Almost 2,000 people have been confirmed dead and more than 5,000 remain missing, nine days after the double disasters of a magnitude 7.5 earthquake and 10-foot tsunami, which hit the island of Sulawesi, Indonesia, on Sept. 28.
The death toll now stands at 1,948, according to Indonesian authorities on Monday.
They had earlier confirmed that rescue efforts will finally stop on Thursday, two weeks after the events took place.
At a news conference in Jakarta on Sunday, Sutopo Purwo Nugroho, a spokesperson for Indonesia's disaster agency, BNPB, said that authorities were still working to confirm how many people were missing from villages where buildings had been sucked into liquefying mud.
Nightmarish conditions were seen across Sulawesi following the tsunami — several areas that were subjected to liquefaction, where soil turns to liquid and swallows up entire buildings, in some cases burying their occupants.
Hundreds of the dead who have been identified have been buried in mass graves in order to prevent the spread of disease.
Aid has begun to reach some of the more remote areas of the island, including the Sigi district, according to Al Jazeera, where waves of mud and rock have devastated villages, and in some cases dragged bodies 4 kilometers from their original locations. "They fear half of the population here is dead," Al Jazeera's Jamela Alindogan, who is on the scene, said.
More aid was also beginning to reach the remote parts of Palu and Donggala, according to a statement issued by the International Federation of the Red Cross.
Aid workers are focusing on getting clean water, food, and medical assistance to those who have survived the disaster.

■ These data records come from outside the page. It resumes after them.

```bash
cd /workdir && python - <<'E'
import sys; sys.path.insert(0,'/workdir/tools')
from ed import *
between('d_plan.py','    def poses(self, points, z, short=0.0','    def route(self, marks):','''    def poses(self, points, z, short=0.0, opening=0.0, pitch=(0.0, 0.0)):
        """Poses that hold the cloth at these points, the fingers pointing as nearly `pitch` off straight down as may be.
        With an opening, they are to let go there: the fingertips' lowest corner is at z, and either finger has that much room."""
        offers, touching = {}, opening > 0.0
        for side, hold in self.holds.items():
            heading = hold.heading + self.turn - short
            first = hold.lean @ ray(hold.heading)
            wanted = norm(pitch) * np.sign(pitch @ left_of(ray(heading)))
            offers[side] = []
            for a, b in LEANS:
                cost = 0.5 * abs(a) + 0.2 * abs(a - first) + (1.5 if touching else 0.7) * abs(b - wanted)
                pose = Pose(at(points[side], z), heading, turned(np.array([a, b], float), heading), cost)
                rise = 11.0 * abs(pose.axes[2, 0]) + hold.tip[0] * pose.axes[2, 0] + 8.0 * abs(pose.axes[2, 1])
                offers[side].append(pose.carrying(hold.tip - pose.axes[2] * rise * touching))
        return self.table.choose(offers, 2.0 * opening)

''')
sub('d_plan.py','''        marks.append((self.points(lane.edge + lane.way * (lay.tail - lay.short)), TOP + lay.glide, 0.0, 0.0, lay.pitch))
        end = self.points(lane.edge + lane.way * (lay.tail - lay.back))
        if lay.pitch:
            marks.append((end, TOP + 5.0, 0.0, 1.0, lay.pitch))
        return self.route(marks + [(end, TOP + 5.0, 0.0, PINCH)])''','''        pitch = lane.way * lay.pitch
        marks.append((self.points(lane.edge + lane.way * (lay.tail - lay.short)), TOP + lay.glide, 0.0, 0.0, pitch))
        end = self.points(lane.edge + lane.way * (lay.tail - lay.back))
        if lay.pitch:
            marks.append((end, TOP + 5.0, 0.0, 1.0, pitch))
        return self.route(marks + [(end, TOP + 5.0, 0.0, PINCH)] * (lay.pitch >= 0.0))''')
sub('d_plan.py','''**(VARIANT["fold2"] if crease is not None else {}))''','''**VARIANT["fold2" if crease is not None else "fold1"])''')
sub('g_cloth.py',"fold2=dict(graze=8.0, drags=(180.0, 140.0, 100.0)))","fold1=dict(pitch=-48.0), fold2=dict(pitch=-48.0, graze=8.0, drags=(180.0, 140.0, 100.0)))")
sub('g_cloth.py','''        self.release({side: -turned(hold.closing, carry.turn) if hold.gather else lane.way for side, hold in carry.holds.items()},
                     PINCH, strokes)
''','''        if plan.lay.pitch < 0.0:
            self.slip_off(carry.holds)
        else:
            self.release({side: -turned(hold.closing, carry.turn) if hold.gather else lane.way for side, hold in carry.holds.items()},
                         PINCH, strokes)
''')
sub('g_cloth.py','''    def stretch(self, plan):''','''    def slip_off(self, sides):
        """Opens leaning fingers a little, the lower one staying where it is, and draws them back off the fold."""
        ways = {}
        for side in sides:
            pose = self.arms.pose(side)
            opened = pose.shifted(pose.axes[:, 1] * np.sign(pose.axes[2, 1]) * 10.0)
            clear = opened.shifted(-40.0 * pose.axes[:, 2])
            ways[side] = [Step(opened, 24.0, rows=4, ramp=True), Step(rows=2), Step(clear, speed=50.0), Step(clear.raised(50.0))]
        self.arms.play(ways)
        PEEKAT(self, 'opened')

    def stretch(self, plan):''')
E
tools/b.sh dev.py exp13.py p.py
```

A series of mobile health clinics have been established across Sulawesi, according to the Indonesian Red Cross.
"More and more aid is arriving every day — a plane has just arrived with generators and tarpaulins from the government of New Zealand — and 70 tons of Red Cross relief goods are on their way to Palu," IFRC spokesperson Iris van Deinse said.
“Many roads are still impassible, and access is still a major challenge, but we are bringing goods in by boat and volunteers are carrying aid to isolated communities on foot," she continued.
“The shock and trauma here is palpable, and the area is still affected by aftershocks a week after the disaster. Red Cross teams are doing everything they can to comfort survivors and evacuate them to safer areas of the island.”
Aid workers with the Indonesian Red Cross are also working to escort survivors, from areas including Petobo and Balaroa, to safety.